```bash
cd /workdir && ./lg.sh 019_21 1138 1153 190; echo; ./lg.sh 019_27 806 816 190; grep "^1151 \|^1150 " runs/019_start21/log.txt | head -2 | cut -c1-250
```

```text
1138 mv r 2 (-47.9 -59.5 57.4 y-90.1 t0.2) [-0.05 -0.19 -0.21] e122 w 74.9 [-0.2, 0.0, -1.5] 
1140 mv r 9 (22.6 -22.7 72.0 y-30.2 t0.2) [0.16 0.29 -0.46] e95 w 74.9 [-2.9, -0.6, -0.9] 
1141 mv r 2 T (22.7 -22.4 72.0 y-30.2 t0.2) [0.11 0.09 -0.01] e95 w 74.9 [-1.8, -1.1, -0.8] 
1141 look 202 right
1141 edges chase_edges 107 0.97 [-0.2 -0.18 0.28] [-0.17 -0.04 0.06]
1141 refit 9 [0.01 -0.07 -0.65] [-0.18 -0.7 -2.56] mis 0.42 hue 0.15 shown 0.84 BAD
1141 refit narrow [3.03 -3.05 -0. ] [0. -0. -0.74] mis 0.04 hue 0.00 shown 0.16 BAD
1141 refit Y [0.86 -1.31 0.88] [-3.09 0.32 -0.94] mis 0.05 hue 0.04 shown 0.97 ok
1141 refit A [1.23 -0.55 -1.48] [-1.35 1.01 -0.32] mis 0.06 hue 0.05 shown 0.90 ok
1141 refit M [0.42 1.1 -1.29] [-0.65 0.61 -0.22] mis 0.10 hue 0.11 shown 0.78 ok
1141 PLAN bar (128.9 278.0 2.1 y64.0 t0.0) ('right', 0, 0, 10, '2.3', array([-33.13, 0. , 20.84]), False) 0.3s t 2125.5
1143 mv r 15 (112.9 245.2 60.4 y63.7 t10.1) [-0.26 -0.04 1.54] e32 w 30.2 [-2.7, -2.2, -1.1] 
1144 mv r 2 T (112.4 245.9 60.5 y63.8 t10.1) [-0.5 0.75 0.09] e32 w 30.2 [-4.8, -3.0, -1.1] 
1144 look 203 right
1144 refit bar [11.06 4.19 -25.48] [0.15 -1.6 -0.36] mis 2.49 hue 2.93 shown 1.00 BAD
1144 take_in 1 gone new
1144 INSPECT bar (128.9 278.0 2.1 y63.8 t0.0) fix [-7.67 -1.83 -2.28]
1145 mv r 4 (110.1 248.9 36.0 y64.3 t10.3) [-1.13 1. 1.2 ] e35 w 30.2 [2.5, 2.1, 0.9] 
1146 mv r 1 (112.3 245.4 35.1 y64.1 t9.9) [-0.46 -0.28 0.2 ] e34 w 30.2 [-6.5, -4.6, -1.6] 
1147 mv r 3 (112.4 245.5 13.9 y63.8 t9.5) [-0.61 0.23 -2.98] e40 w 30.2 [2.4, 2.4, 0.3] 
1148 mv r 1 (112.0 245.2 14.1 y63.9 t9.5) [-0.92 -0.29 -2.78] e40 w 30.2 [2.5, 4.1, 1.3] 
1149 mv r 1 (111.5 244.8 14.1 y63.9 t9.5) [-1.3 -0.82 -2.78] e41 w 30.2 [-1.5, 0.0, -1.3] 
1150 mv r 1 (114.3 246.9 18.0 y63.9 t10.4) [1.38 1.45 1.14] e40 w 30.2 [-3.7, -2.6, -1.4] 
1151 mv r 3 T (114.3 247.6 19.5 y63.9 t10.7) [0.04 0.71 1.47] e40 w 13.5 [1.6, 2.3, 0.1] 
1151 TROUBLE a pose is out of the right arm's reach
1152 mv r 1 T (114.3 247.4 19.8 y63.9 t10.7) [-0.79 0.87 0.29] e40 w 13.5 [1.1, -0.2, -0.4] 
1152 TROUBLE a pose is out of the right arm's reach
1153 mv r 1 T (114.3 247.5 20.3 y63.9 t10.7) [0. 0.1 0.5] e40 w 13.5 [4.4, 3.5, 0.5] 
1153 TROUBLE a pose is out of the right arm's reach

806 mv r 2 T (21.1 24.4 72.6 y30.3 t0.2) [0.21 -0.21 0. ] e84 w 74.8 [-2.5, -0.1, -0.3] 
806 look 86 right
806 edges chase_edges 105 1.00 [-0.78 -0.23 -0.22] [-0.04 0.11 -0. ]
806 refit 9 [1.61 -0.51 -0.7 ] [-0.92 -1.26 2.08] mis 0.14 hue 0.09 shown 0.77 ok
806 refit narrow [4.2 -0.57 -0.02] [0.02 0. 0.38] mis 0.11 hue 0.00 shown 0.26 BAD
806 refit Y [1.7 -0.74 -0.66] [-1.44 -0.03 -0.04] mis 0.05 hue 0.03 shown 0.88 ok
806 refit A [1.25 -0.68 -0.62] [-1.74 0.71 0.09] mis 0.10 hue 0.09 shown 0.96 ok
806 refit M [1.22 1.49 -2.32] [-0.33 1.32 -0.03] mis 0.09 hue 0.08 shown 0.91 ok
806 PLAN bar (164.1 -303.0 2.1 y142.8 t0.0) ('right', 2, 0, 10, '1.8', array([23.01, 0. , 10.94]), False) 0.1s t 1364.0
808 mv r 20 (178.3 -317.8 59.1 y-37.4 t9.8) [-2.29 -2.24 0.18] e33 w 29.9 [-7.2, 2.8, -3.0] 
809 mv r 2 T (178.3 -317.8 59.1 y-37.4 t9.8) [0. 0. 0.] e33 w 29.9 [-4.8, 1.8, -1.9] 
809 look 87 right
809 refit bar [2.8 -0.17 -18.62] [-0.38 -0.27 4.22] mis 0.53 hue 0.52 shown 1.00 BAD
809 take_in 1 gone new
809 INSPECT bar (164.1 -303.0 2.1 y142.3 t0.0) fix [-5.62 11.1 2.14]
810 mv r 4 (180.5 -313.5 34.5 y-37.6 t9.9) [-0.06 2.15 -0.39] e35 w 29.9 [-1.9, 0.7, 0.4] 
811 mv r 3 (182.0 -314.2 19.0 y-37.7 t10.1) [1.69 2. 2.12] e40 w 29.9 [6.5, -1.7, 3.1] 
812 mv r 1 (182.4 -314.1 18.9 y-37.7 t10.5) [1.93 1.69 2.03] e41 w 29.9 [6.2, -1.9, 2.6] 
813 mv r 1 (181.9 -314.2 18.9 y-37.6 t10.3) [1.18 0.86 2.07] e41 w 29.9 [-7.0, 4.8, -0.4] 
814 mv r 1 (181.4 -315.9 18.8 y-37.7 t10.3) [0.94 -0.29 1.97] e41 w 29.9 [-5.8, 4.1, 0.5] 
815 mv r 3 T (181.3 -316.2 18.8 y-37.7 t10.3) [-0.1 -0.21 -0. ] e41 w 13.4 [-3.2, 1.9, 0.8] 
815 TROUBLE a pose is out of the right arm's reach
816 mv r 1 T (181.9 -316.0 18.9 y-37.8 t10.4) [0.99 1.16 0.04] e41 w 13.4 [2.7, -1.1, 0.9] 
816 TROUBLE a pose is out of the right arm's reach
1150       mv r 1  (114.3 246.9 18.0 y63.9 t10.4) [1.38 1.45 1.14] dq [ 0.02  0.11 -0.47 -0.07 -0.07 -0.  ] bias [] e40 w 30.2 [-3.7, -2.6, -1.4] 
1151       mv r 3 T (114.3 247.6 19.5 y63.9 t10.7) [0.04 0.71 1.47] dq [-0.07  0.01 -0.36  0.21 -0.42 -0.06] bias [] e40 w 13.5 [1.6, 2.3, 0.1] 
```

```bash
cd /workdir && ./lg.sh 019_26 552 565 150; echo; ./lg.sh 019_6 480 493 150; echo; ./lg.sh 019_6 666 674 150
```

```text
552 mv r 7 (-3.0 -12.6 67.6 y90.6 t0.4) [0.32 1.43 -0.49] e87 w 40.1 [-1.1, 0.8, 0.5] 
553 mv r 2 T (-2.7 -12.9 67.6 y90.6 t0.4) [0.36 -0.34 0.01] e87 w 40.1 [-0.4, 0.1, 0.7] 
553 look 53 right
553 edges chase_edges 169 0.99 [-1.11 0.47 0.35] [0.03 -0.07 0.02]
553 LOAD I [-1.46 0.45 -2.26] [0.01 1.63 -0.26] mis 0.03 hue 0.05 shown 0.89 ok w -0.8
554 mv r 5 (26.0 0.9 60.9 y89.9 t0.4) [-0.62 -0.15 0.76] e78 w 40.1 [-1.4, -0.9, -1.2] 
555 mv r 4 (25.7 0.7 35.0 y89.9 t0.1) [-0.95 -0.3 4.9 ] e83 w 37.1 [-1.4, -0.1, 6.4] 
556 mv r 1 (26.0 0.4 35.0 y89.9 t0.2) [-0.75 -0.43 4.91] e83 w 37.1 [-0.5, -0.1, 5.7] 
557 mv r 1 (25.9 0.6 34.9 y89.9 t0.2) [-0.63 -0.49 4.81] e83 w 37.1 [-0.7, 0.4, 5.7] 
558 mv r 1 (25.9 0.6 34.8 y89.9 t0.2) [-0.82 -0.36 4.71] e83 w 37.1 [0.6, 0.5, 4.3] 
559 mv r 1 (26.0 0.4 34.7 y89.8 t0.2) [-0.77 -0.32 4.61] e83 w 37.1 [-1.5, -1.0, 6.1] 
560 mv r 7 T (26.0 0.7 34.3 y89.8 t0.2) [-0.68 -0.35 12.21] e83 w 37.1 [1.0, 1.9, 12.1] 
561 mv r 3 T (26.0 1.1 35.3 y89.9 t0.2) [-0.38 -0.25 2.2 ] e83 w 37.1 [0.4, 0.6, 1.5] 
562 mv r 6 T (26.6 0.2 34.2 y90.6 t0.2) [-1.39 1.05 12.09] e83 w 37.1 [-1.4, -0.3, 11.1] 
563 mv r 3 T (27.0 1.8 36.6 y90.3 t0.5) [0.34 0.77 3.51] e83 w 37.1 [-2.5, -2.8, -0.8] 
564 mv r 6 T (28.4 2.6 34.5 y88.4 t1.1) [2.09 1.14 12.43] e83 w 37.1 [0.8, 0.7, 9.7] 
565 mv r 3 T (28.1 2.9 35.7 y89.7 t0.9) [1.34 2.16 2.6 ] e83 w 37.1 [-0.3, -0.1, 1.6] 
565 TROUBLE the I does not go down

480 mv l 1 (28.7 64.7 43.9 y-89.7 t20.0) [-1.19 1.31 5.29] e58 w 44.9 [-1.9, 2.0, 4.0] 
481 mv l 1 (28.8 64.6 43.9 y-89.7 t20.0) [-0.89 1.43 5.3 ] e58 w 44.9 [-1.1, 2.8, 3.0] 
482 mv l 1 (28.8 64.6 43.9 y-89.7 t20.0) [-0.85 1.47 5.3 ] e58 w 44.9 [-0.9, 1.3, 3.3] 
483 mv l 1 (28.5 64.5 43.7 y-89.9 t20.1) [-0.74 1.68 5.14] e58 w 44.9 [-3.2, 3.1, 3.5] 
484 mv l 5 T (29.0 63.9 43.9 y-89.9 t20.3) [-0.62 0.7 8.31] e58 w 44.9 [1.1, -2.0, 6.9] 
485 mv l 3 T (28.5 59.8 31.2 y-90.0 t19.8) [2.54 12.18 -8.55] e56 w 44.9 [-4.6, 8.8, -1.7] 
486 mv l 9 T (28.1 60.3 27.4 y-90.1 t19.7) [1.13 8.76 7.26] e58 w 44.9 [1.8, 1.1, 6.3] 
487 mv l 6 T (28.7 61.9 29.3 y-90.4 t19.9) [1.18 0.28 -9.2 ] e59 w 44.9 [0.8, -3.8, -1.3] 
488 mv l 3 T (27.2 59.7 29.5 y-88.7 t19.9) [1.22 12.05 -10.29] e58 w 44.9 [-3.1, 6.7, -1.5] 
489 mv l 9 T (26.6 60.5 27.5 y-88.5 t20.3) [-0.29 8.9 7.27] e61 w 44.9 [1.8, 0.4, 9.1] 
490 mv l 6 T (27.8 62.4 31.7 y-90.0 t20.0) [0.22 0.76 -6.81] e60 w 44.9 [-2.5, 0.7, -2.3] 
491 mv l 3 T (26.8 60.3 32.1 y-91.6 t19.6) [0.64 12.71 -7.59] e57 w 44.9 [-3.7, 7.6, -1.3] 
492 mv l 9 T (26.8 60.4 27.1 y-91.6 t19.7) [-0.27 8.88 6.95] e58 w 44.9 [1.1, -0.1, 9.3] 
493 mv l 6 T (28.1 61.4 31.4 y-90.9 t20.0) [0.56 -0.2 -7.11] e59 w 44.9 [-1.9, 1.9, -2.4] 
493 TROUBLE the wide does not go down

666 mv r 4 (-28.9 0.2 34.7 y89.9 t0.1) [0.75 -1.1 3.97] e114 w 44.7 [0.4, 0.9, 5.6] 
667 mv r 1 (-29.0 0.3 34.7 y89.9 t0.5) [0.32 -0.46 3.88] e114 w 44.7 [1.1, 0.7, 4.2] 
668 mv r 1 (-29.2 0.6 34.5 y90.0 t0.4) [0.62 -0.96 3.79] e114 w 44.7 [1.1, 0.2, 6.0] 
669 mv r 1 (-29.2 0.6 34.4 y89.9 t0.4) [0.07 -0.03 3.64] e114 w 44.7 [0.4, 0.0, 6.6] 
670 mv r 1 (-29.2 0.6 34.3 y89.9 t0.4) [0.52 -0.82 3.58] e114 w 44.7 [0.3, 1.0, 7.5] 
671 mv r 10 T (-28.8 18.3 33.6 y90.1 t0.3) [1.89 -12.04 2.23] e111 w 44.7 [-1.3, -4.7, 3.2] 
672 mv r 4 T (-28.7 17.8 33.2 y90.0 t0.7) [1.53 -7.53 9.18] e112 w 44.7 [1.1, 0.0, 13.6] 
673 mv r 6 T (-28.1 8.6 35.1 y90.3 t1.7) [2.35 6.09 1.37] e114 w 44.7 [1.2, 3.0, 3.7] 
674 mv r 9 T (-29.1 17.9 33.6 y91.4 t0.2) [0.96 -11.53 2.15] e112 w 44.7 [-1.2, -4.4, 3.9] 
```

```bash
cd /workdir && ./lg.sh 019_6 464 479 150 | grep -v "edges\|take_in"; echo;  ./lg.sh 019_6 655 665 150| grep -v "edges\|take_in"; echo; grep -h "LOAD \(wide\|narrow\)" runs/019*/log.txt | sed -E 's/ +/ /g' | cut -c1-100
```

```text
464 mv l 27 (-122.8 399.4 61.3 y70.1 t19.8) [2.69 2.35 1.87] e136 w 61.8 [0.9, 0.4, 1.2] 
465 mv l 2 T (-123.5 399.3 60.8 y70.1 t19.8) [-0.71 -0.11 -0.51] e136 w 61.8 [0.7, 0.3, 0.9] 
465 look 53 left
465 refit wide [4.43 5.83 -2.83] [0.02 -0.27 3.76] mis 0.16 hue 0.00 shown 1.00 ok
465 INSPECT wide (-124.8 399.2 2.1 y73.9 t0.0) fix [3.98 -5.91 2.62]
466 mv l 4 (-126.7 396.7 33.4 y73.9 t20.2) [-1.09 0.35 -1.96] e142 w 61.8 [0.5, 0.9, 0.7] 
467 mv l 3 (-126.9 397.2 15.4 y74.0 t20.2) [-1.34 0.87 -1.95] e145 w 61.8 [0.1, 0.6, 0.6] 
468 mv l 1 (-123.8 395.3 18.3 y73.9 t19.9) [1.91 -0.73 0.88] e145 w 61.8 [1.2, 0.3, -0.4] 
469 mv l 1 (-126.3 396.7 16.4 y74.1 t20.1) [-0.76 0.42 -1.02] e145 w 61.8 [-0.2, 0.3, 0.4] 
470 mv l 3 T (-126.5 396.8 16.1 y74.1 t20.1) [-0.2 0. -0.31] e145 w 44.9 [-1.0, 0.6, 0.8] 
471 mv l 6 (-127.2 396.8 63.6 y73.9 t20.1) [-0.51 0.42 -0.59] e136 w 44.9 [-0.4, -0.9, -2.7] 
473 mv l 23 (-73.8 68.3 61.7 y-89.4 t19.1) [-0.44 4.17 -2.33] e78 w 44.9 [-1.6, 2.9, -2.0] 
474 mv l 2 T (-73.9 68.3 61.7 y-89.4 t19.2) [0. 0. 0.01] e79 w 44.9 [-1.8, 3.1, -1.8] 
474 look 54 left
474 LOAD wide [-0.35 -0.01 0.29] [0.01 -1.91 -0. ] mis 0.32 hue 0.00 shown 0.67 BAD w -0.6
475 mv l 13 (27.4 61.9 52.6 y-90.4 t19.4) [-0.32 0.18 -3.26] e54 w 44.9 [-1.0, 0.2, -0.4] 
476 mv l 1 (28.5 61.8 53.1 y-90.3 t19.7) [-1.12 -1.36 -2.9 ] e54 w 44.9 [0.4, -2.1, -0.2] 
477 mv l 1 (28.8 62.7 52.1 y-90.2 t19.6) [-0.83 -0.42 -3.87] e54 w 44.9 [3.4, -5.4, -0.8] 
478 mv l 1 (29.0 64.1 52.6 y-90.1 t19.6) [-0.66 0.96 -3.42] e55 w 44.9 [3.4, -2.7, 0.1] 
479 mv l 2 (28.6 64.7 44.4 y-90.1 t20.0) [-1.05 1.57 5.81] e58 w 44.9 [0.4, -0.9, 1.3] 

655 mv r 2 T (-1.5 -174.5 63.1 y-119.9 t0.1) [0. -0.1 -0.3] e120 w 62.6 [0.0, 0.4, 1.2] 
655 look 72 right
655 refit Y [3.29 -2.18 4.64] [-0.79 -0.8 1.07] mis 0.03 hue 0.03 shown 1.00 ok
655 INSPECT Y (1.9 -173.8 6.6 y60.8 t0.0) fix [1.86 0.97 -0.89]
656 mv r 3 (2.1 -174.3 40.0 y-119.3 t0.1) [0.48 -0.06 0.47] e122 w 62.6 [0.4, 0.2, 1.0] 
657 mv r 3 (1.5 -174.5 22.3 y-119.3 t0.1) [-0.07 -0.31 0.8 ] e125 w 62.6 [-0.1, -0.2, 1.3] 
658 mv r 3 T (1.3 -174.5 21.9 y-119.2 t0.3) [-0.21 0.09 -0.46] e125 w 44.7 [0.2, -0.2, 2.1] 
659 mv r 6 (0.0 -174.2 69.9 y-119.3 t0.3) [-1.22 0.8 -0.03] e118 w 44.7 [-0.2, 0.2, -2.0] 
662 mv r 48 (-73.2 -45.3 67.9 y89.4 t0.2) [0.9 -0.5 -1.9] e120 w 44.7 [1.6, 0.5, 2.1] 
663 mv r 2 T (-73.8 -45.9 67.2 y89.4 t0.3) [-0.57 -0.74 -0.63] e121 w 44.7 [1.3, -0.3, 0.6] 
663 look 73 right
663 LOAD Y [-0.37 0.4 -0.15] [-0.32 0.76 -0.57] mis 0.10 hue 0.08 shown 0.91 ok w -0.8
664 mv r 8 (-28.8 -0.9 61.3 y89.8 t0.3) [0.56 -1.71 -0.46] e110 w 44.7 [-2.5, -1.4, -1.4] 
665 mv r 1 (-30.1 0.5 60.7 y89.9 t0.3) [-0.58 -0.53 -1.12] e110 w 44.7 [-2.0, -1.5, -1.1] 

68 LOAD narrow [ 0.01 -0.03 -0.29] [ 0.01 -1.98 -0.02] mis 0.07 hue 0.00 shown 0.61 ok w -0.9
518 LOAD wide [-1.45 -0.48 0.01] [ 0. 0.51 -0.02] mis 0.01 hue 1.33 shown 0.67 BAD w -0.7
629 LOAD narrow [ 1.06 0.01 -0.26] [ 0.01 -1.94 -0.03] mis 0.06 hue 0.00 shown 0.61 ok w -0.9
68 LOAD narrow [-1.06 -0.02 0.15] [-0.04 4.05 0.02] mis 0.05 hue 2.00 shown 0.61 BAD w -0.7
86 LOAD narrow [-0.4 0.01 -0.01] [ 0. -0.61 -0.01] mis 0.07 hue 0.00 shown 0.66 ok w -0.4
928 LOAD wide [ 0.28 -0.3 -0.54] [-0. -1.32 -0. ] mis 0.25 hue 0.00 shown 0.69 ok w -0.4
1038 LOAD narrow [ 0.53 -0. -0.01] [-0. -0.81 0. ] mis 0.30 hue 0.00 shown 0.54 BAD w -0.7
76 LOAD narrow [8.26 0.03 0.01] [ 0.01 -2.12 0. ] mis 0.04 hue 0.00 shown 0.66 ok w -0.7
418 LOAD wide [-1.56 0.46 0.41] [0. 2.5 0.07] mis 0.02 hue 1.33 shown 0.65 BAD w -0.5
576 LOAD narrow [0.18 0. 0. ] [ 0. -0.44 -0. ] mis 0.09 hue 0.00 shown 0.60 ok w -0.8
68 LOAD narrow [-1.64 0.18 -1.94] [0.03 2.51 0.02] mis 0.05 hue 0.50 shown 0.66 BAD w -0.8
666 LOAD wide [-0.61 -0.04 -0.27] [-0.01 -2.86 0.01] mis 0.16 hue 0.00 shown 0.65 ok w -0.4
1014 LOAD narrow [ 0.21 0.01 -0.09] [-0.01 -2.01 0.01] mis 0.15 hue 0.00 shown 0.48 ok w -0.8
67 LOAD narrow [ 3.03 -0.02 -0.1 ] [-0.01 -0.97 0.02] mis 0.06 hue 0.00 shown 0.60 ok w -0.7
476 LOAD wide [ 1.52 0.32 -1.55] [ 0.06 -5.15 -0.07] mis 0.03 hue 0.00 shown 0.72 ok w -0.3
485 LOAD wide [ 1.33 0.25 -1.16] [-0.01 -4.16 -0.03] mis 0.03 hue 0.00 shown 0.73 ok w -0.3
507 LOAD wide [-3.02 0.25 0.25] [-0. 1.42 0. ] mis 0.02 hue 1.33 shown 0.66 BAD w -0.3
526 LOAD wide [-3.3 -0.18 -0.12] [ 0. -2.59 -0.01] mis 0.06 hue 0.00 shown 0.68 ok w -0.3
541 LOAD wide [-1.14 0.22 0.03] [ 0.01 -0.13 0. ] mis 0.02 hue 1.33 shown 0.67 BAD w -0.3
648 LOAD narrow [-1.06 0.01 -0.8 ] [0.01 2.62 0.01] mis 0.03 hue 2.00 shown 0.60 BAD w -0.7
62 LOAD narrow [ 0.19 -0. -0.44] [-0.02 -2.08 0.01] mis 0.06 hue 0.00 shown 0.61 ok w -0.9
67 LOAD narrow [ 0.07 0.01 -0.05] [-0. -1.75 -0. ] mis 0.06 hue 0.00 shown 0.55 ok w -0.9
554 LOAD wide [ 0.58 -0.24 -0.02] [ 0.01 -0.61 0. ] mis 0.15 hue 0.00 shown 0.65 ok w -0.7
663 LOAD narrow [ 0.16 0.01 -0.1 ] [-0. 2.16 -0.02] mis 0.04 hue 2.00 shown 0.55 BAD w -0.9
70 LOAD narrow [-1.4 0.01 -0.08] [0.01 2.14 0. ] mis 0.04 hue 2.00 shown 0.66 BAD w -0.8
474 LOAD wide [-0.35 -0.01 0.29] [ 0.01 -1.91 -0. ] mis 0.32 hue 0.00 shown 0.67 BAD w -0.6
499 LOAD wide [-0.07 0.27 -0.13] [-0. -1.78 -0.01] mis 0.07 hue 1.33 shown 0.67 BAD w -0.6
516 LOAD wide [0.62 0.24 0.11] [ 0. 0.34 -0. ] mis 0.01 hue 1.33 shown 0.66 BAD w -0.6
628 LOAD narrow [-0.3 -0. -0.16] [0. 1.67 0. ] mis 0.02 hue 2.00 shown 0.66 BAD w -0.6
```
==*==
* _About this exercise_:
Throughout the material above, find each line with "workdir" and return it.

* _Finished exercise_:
cd /workdir && ./lg.sh 019_21 1138 1153 190; echo; ./lg.sh 019_27 806 816 190; grep "^1151 \|^1150 " runs/019_start21/log.txt | head -2 | cut -c1-250
cd /workdir && ./lg.sh 019_26 552 565 150; echo; ./lg.sh 019_6 480 493 150; echo; ./lg.sh 019_6 666 674 150
cd /workdir && ./lg.sh 019_6 464 479 150 | grep -v "edges\|take_in"; echo;  ./lg.sh 019_6 655 665 150| grep -v "edges\|take_in"; echo; grep -h "LOAD \(wide\|narrow\)" runs/019*/log.txt | sed -E 's/ +/ /g' | cut -c1-100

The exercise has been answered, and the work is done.